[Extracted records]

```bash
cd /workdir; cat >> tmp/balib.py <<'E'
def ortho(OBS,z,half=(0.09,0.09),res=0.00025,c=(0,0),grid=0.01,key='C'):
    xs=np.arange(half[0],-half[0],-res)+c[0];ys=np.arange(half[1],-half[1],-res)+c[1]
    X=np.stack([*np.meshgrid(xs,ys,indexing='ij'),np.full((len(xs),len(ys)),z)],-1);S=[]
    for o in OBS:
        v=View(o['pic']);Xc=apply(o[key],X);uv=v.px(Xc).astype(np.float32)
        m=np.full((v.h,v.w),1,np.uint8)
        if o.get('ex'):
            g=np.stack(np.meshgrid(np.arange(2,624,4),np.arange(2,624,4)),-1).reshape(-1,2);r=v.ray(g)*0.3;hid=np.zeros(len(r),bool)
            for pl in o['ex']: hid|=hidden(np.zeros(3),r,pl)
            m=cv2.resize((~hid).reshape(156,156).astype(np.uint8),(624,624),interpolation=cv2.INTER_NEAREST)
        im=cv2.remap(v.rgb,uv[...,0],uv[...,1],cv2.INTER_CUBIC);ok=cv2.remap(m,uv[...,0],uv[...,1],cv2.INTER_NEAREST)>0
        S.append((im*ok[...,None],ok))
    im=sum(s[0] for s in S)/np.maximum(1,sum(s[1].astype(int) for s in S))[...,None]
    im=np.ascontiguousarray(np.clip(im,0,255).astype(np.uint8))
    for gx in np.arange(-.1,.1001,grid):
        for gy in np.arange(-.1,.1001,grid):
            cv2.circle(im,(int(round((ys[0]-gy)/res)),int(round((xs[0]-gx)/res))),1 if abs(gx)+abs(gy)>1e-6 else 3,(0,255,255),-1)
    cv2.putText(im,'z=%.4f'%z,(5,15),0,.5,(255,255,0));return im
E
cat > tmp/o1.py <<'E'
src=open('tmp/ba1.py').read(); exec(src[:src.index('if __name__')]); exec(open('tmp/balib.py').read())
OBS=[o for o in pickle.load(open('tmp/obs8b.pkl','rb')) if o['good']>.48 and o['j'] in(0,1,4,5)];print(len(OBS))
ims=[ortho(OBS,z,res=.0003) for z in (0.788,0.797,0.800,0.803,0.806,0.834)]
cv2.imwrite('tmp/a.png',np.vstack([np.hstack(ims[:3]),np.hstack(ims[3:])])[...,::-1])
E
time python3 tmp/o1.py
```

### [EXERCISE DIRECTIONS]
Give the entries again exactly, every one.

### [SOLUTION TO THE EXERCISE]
```bash
cd /workdir; cat >> tmp/balib.py <<'E'
def ortho(OBS,z,half=(0.09,0.09),res=0.00025,c=(0,0),grid=0.01,key='C'):
    xs=np.arange(half[0],-half[0],-res)+c[0];ys=np.arange(half[1],-half[1],-res)+c[1]
    X=np.stack([*np.meshgrid(xs,ys,indexing='ij'),np.full((len(xs),len(ys)),z)],-1);S=[]
    for o in OBS:
        v=View(o['pic']);Xc=apply(o[key],X);uv=v.px(Xc).astype(np.float32)
        m=np.full((v.h,v.w),1,np.uint8)
        if o.get('ex'):
            g=np.stack(np.meshgrid(np.arange(2,624,4),np.arange(2,624,4)),-1).reshape(-1,2);r=v.ray(g)*0.3;hid=np.zeros(len(r),bool)
            for pl in o['ex']: hid|=hidden(np.zeros(3),r,pl)
            m=cv2.resize((~hid).reshape(156,156).astype(np.uint8),(624,624),interpolation=cv2.INTER_NEAREST)
        im=cv2.remap(v.rgb,uv[...,0],uv[...,1],cv2.INTER_CUBIC);ok=cv2.remap(m,uv[...,0],uv[...,1],cv2.INTER_NEAREST)>0
        S.append((im*ok[...,None],ok))
    im=sum(s[0] for s in S)/np.maximum(1,sum(s[1].astype(int) for s in S))[...,None]
    im=np.ascontiguousarray(np.clip(im,0,255).astype(np.uint8))
    for gx in np.arange(-.1,.1001,grid):
        for gy in np.arange(-.1,.1001,grid):
            cv2.circle(im,(int(round((ys[0]-gy)/res)),int(round((xs[0]-gx)/res))),1 if abs(gx)+abs(gy)>1e-6 else 3,(0,255,255),-1)
    cv2.putText(im,'z=%.4f'%z,(5,15),0,.5,(255,255,0));return im
E
cat > tmp/o1.py <<'E'
src=open('tmp/ba1.py').read(); exec(src[:src.index('if __name__')]); exec(open('tmp/balib.py').read())
OBS=[o for o in pickle.load(open('tmp/obs8b.pkl','rb')) if o['good']>.48 and o['j'] in(0,1,4,5)];print(len(OBS))
ims=[ortho(OBS,z,res=.0003) for z in (0.788,0.797,0.800,0.803,0.806,0.834)]
cv2.imwrite('tmp/a.png',np.vstack([np.hstack(ims[:3]),np.hstack(ims[3:])])[...,::-1])
E
time python3 tmp/o1.py
```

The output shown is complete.